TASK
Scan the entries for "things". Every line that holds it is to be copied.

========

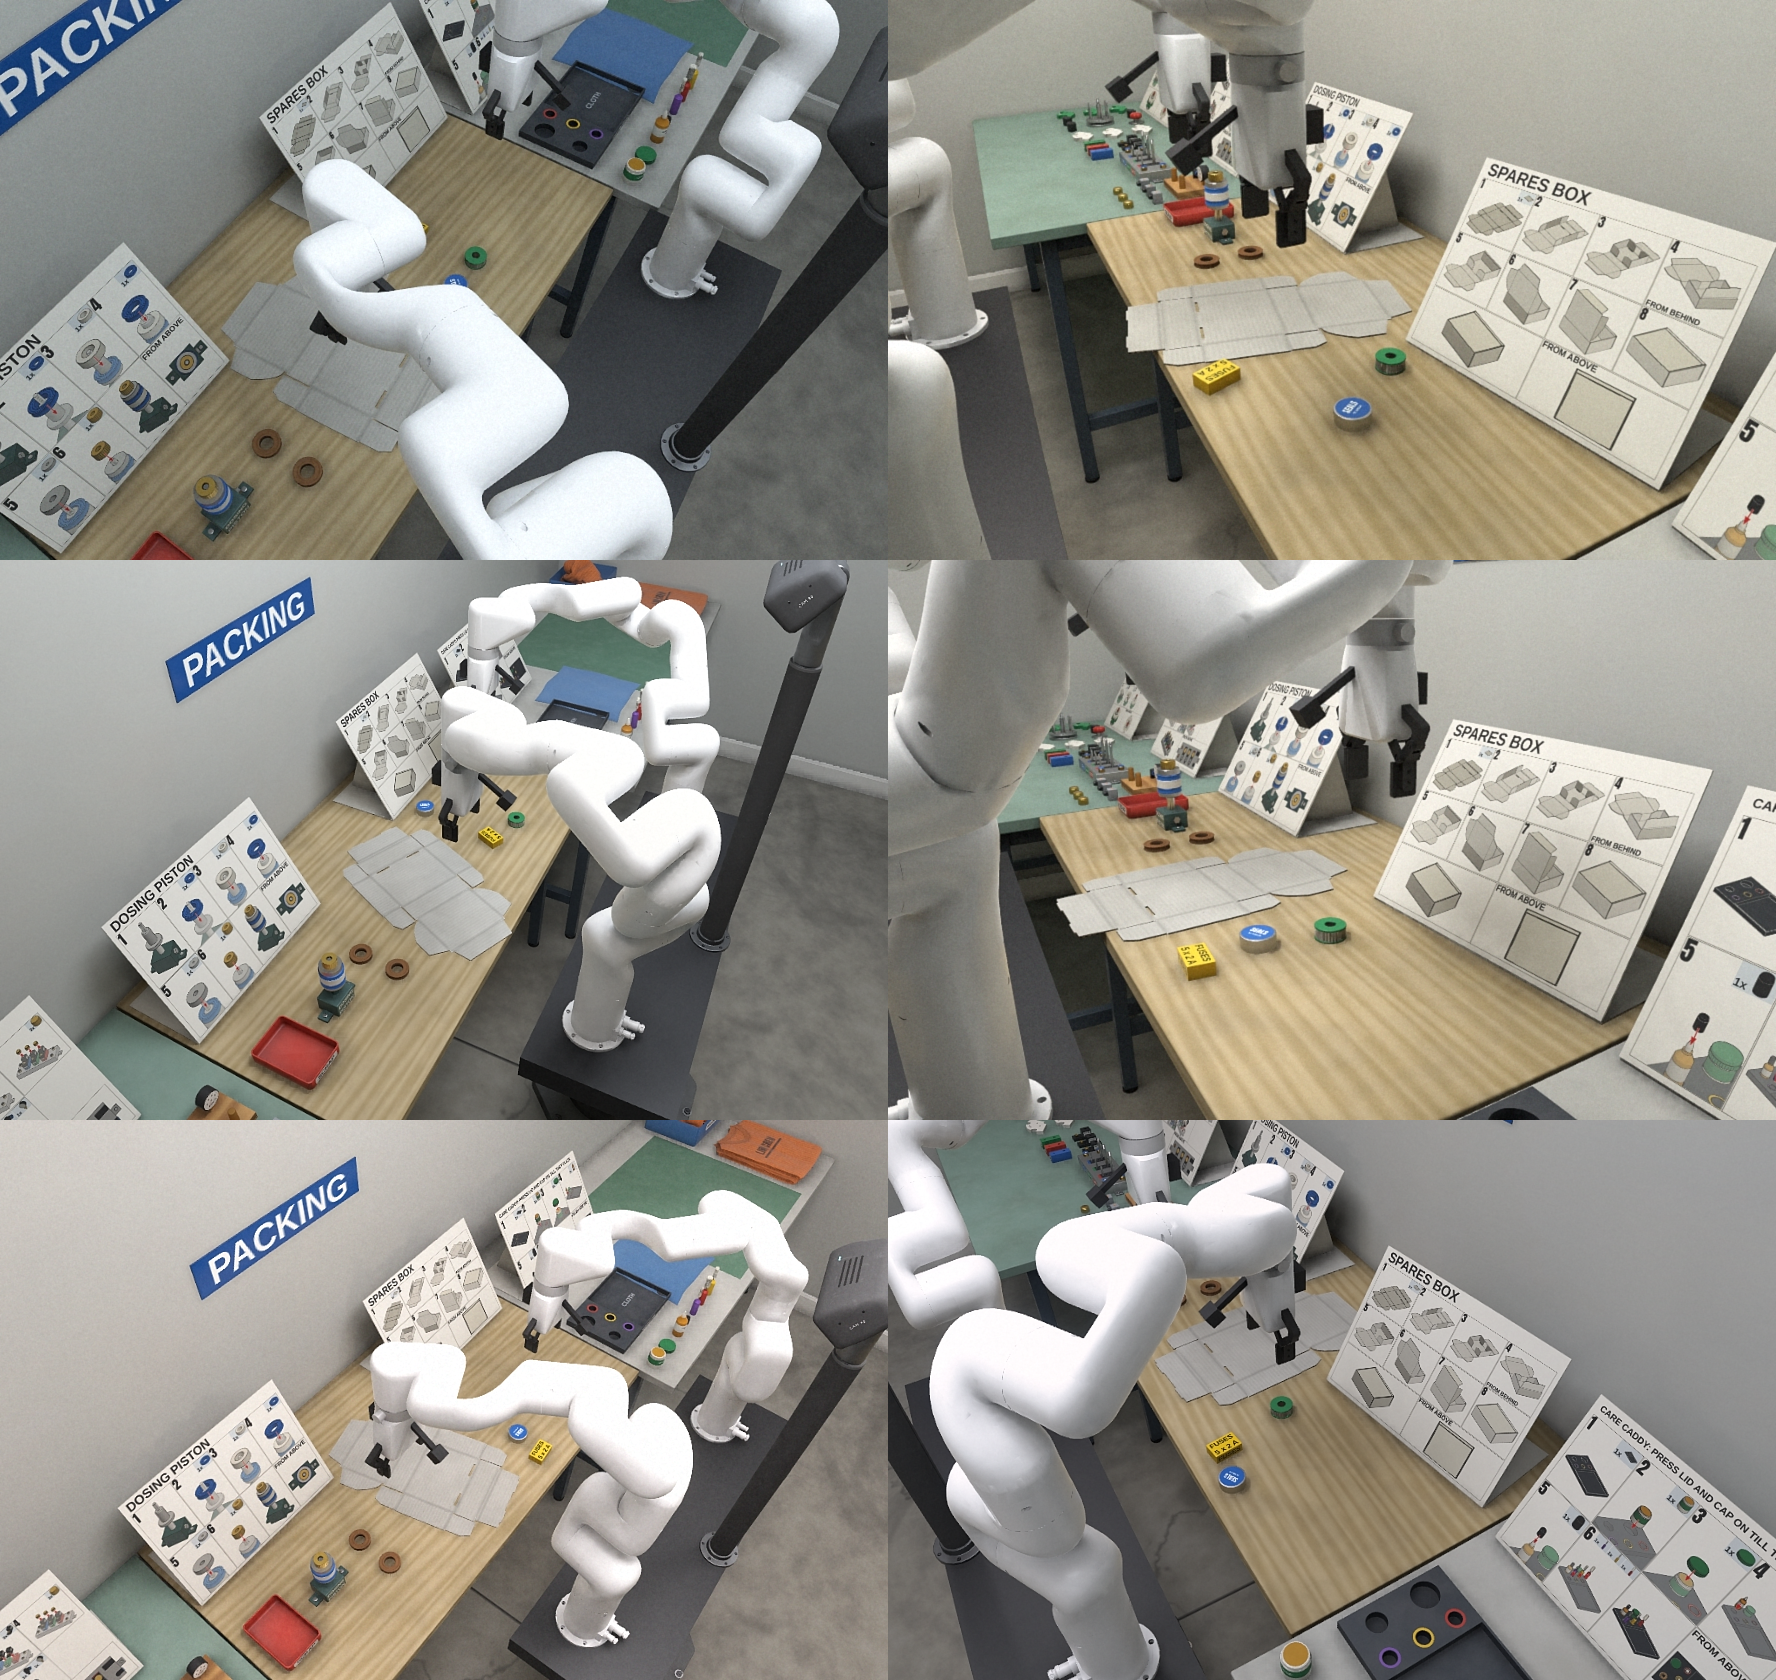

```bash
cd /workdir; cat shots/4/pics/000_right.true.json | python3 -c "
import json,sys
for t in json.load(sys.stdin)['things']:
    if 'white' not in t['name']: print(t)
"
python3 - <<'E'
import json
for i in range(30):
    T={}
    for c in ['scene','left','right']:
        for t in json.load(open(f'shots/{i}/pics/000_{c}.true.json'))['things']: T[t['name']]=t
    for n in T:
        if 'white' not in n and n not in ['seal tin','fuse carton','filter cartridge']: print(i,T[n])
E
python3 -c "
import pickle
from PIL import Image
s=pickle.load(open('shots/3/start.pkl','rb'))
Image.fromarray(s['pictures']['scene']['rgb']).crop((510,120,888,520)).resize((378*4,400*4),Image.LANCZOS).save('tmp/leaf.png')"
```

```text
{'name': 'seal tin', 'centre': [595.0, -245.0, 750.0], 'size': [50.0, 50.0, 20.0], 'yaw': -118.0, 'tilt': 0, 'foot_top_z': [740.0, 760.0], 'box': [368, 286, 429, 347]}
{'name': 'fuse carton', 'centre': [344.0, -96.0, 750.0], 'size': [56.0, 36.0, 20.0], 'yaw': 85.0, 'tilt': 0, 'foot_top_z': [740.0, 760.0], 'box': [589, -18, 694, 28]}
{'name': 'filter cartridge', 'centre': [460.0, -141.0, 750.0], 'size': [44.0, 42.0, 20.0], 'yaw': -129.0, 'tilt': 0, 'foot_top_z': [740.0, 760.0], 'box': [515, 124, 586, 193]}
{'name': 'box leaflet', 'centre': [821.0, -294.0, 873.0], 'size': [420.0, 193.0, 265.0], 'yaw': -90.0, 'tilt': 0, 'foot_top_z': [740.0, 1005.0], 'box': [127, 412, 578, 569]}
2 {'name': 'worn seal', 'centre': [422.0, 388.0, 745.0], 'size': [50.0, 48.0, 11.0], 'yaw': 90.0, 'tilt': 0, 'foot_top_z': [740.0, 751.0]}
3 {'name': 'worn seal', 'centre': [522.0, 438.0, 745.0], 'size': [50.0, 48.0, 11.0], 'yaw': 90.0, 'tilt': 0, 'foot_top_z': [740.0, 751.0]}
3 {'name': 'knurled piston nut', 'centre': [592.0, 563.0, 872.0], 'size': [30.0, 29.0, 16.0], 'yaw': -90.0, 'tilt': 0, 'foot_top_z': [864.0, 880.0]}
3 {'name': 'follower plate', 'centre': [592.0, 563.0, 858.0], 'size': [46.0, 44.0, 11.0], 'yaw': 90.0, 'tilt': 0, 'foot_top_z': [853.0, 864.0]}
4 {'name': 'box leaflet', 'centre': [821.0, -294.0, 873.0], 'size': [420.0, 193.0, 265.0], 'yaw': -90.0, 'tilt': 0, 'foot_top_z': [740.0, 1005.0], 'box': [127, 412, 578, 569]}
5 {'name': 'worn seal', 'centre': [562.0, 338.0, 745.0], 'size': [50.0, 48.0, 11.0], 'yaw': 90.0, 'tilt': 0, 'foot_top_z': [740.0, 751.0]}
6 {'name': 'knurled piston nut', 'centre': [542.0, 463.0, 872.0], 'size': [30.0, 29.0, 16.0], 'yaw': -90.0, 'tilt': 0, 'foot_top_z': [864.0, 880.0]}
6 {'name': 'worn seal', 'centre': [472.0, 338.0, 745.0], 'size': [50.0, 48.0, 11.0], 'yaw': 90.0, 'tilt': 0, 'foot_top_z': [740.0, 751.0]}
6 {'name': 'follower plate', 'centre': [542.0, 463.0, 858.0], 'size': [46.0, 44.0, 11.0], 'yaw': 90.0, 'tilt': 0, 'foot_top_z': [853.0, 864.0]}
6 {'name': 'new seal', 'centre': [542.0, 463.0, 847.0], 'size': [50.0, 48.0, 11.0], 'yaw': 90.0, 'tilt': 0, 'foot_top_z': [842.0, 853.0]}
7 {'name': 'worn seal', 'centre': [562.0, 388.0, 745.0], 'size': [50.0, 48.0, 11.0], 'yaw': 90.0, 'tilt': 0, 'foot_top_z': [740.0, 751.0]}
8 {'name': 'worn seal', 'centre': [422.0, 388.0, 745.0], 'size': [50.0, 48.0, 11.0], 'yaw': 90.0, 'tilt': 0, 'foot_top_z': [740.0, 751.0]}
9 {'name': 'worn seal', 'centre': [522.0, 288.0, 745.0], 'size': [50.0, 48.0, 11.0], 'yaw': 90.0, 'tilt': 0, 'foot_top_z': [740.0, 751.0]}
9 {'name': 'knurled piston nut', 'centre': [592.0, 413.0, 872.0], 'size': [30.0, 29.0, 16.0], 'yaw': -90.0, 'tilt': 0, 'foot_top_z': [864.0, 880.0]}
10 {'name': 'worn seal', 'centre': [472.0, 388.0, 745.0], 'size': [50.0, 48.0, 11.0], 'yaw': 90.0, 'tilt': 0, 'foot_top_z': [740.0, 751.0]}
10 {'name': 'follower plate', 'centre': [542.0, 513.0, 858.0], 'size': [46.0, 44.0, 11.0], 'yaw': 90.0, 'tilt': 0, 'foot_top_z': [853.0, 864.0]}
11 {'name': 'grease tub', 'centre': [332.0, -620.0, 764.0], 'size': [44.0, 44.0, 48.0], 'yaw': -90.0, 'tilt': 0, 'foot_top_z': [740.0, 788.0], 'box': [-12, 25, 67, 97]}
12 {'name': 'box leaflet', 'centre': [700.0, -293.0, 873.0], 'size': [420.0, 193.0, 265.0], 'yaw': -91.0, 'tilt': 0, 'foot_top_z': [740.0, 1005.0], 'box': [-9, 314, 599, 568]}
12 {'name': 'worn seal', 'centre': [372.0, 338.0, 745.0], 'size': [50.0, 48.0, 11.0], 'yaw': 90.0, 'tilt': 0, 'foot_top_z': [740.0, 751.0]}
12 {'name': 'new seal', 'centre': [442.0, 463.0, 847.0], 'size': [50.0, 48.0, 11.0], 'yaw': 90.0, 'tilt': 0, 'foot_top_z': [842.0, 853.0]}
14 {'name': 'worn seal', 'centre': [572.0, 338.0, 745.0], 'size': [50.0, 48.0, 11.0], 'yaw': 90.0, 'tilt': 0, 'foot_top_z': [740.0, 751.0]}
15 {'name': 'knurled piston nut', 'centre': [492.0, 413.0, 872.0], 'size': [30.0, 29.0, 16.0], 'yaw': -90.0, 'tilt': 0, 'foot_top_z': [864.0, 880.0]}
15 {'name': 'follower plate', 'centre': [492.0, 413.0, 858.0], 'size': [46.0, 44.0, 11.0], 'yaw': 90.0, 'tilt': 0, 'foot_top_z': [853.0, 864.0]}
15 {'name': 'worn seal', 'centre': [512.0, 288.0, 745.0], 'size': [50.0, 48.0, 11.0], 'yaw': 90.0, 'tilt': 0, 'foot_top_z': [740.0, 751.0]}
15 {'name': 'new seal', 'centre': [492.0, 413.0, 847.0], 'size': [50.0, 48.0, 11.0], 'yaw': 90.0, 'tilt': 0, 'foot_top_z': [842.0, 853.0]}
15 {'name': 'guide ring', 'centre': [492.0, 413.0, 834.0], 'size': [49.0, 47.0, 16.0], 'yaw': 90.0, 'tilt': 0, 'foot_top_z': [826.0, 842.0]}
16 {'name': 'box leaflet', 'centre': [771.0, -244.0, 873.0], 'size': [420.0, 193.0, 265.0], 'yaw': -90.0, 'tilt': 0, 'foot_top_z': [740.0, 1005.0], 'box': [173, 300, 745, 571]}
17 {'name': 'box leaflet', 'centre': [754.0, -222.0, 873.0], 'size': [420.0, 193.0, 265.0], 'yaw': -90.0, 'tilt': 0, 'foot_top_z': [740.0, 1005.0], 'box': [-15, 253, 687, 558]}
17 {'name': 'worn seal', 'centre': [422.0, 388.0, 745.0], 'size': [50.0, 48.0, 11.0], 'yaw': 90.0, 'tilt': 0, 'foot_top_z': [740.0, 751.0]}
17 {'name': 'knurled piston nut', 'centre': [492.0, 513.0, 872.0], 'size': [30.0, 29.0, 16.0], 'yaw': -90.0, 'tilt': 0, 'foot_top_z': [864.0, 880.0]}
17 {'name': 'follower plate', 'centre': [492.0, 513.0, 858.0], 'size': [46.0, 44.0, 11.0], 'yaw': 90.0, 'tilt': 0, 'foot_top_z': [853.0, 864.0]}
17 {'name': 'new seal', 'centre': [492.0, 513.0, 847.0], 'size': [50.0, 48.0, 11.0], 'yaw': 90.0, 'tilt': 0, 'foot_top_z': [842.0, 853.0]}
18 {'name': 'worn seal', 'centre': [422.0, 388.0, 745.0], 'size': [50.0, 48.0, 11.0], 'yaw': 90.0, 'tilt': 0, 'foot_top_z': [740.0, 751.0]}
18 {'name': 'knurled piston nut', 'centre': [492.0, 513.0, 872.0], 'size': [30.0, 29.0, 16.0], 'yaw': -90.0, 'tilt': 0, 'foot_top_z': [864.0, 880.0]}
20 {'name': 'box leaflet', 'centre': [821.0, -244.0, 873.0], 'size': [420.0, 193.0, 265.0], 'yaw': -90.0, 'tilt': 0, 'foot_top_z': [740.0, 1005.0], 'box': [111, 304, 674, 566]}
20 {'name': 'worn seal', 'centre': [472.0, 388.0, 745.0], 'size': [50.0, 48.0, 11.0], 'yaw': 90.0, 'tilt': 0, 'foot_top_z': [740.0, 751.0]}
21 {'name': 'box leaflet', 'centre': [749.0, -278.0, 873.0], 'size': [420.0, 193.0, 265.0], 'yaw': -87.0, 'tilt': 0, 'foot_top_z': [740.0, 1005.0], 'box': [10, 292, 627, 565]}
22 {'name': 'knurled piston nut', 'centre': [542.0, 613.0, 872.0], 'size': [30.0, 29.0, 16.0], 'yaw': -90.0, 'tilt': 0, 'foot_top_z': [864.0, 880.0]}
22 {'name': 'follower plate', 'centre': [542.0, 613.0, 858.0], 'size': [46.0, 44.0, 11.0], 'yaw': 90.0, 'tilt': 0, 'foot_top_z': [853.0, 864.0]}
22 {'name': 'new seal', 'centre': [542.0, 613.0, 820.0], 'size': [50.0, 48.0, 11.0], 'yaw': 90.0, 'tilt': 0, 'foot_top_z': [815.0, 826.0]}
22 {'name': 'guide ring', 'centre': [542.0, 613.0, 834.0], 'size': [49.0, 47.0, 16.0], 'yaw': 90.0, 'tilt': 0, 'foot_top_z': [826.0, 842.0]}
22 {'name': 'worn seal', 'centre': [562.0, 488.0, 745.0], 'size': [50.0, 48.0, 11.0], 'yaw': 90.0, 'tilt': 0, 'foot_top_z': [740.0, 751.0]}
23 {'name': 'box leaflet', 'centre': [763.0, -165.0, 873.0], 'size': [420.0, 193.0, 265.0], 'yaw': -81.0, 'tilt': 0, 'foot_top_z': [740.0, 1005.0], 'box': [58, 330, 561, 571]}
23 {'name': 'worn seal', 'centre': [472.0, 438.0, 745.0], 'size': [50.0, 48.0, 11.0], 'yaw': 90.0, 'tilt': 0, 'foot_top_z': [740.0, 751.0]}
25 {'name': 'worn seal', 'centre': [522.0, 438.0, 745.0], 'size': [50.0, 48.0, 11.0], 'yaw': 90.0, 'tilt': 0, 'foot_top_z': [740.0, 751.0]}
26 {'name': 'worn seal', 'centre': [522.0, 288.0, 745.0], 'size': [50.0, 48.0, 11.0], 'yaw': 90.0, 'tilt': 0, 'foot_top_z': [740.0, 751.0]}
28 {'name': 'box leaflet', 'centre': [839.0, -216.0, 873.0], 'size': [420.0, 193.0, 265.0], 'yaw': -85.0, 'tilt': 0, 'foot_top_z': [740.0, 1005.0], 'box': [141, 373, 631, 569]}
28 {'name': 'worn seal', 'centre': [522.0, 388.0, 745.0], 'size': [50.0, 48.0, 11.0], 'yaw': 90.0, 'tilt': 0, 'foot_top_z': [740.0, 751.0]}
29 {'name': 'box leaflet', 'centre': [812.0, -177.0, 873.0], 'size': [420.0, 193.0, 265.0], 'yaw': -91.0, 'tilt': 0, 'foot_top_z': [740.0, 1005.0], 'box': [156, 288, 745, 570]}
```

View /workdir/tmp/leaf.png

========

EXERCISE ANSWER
for t in json.load(sys.stdin)['things']:
        for t in json.load(open(f'shots/{i}/pics/000_{c}.true.json'))['things']: T[t['name']]=t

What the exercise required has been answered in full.